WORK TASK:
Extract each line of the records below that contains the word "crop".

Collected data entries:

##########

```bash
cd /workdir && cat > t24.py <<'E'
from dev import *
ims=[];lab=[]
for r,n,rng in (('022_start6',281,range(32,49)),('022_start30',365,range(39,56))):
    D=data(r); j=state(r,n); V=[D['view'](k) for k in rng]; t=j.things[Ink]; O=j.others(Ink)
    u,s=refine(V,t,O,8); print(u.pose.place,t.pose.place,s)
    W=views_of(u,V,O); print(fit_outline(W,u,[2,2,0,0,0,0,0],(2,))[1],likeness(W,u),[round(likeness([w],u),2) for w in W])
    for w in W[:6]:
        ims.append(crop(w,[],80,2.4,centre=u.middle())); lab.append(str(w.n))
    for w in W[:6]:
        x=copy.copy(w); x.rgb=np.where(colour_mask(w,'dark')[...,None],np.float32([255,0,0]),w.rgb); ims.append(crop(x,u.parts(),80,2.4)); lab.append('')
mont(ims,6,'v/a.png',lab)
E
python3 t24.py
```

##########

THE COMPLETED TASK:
        ims.append(crop(w,[],80,2.4,centre=u.middle())); lab.append(str(w.n))
        x=copy.copy(w); x.rgb=np.where(colour_mask(w,'dark')[...,None],np.float32([255,0,0]),w.rgb); ims.append(crop(x,u.parts(),80,2.4)); lab.append('')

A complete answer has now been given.